Rezension

Parodie einer Superheldenfigur - im noch geteilten Deutschland

Zorro Vela - Norbert Zähringer

Zorro Vela
von Norbert Zähringer

Bewertet mit 3 Sternen

Renés Vater ist Oberst der Grenztruppen der DDR und der Junge ahnt, dass seine Klassenkameraden nur aus Respekt vor seinem Vater über Renés Witze lachen. Da der Genosse Major Reinhardt einen Schwung beschlagnahmte Comics und Romanhefte mit nachhause gebracht hat, deren Einfuhr in die DDR verboten war, ist René bestens mit Superheldenfiguren vertraut. So nennt sich der außerirdische Onari vom Planeten Oneiros, der in Gestalt eines Raben an Renés Fenster klopft, passenderweise Zorro Vela, um René zur Zusammenarbeit zu werben. Zorros Mission: er will gemeinsam mit mehreren Kindern aus Ost und West die Erde vor einer üblen Bande von Außerirdischen retten. Zorro ist Gestaltwandler, eine Fähigkeit, die alles andere als ein Traumjob sein muss. Man kann in einer Gestalt steckenbleiben, wenn man sie nicht schnell genug wieder abstreift, und dann mit dem erreichten Status unzufrieden sein. Wer möchte schon gern eine Kakerlake sein oder eine Schildkröte, deren Umwandlungsprozess noch Jahrzehnte dauern wird? Aber da sich Gestaltwandler eigentlich nur verbessern können, sind die Onari begierig darauf, sich zu verwandeln.

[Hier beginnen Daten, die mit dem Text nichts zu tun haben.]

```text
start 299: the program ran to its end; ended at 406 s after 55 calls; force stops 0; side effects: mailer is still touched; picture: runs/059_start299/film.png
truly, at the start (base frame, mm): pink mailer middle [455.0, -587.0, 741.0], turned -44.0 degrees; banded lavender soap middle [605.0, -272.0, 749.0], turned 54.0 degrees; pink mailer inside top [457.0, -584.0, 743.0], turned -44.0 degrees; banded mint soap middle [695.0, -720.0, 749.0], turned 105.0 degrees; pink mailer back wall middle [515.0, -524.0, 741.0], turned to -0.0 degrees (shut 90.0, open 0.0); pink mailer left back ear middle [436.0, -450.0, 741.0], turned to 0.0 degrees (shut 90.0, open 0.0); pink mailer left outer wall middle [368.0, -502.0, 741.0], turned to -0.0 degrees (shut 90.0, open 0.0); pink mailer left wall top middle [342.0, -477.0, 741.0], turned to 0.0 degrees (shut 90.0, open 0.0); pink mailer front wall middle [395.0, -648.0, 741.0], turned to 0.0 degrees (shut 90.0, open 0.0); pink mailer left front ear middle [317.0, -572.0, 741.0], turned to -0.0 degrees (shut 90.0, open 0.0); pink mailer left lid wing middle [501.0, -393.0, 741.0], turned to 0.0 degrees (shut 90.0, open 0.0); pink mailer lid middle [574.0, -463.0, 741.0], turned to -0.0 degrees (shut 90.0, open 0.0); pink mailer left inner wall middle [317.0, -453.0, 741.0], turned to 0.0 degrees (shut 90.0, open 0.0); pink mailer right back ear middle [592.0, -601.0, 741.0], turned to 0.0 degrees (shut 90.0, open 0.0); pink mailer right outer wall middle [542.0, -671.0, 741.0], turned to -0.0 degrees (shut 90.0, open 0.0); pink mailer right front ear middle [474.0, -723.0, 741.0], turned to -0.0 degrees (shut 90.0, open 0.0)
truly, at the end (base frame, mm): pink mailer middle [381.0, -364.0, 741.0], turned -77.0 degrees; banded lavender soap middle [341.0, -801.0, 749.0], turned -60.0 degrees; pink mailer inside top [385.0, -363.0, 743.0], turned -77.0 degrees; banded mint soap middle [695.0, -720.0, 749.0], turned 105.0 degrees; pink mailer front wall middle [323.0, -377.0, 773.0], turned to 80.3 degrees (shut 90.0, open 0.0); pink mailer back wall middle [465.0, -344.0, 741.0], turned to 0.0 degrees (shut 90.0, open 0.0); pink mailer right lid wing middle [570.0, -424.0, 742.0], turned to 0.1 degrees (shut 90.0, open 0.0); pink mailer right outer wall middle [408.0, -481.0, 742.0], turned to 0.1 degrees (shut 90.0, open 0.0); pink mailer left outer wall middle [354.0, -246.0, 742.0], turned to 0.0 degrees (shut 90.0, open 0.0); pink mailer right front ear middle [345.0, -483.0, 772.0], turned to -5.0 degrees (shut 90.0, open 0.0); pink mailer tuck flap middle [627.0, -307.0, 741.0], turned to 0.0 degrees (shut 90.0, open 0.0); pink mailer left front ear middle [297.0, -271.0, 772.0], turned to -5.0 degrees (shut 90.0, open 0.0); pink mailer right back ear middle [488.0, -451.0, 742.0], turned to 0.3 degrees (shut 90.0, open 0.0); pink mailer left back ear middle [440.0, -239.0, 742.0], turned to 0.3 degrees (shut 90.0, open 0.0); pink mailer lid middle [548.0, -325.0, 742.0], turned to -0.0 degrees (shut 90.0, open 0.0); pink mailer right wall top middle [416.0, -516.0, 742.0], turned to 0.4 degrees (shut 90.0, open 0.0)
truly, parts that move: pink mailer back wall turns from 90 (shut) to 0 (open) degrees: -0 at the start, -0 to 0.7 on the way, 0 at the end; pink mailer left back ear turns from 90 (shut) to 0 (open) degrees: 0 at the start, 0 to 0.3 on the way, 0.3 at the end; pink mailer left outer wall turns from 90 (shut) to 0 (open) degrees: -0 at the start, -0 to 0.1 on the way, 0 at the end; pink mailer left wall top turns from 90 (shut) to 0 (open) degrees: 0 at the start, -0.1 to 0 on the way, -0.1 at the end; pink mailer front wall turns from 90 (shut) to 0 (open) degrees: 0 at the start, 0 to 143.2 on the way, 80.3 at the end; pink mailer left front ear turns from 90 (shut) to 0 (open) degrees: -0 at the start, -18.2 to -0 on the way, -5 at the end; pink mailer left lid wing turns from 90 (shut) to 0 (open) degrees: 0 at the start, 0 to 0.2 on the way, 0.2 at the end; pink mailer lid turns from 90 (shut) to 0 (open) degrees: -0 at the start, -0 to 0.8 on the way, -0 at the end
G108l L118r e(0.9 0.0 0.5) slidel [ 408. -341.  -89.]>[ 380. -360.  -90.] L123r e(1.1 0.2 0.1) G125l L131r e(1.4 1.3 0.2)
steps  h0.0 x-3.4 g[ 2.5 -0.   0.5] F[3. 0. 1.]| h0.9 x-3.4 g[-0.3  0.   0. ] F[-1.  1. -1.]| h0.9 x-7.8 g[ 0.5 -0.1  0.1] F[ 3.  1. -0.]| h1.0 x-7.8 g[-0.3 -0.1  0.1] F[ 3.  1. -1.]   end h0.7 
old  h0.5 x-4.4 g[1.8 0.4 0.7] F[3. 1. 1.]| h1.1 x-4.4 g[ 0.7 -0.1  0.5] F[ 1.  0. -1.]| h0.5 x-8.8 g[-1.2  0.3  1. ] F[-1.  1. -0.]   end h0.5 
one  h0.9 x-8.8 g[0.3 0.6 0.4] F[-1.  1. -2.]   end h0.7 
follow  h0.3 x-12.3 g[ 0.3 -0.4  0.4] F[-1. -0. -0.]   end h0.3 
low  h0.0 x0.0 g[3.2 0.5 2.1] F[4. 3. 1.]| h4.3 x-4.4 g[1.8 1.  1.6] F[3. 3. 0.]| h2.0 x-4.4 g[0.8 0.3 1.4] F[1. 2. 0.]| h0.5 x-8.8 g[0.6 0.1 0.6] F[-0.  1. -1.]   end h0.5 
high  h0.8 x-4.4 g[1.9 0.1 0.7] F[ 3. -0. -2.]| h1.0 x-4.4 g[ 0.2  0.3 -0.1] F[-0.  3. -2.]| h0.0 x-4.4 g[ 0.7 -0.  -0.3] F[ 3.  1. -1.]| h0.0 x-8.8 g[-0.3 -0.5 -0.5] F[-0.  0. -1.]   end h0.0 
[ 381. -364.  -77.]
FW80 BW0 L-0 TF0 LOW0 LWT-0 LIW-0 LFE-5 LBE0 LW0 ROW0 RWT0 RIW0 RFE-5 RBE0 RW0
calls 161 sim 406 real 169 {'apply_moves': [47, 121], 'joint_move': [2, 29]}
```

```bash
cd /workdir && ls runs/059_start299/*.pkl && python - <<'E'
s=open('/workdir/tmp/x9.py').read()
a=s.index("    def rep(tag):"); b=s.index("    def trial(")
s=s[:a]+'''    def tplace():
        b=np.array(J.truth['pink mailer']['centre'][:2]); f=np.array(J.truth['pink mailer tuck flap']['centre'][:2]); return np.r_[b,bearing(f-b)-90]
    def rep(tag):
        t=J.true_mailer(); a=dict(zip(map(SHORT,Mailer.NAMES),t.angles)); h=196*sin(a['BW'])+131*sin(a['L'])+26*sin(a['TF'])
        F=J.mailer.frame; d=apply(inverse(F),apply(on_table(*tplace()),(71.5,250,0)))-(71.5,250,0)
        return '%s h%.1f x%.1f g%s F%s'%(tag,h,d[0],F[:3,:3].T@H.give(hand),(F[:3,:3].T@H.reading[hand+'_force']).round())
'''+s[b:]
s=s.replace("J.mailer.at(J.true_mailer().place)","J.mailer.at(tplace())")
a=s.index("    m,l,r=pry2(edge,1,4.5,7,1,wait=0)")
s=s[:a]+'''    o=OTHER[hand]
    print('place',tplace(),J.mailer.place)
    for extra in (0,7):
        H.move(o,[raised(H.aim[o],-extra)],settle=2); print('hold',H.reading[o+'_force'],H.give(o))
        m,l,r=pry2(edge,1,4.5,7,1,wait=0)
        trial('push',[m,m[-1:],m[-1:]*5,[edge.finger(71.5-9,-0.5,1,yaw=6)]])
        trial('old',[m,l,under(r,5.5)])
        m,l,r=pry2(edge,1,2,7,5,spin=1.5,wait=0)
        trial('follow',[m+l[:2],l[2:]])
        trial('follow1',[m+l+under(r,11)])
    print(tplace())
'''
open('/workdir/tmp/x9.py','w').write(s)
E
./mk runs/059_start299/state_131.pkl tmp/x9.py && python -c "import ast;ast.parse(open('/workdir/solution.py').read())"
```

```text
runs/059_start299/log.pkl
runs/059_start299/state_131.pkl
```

Als Zorro zum ersten Mal im geteilten Deutschland des Jahres 1989 landet, trifft er mitten auf den sauber geharkten und mit Flutlicht ausgeleuchteten Todestreifen zwischen Ost und West. Außerordentlich gesprächig erzählt er von seiner Mission, die er selbst reichlich seltsam findet. Als Leser kann man sich ganz nebenbei Gedanken darüber machen, warum der Begriff Außerirdische nur in einer Richtung angewendet wird - von anderen Planeten aus gesehen müssen wir Erdlinge ebenfalls sehr sonderbar wirken. Die Kinder der Gruppe geraten in Kontakt mit allerlei technischem Schnickschnack, müssen sich aber auch damit auseinandersetzen, wer im Ost-West-Konflikt eigentlich der Feind wäre, falls die DDR und die BRD beide angegriffen würden. Bei Reinhardts privat kommt - sehr verhalten - sogar das Thema Schießbefehl auf den Tisch. Norbert Zähringer versucht den Kalten Krieg mit dem Bild aufgestellter Domino-Steine zu vermitteln, bei denen ein einzelner Stein eine ganze Halle voller anderer Steine umwerfen kann. Die Orientierung, wer wen abhört und was die Amerikaner und die Russen damit zu tun haben, liefert das Buch nicht. Für die Zielgruppe 10-Jähriger hat es durchaus einige Längen, deren Sinn für die Handlung sich mir nicht erschließen konnte.

Die deutsche Teilung in aller Konsequenz mit Schießbefehl, Gefängnisstrafen für Republikflucht und Zwangsadoption der Kinder Republikflüchtiger kann das Buch nicht vermitteln. Es parodiert jedoch gekonnt eine Superheldenfigur und trifft den Humor-Level 10-Jähriger, vorausgesetzt, sie lassen sich vom Thema Außerirdische noch fesseln.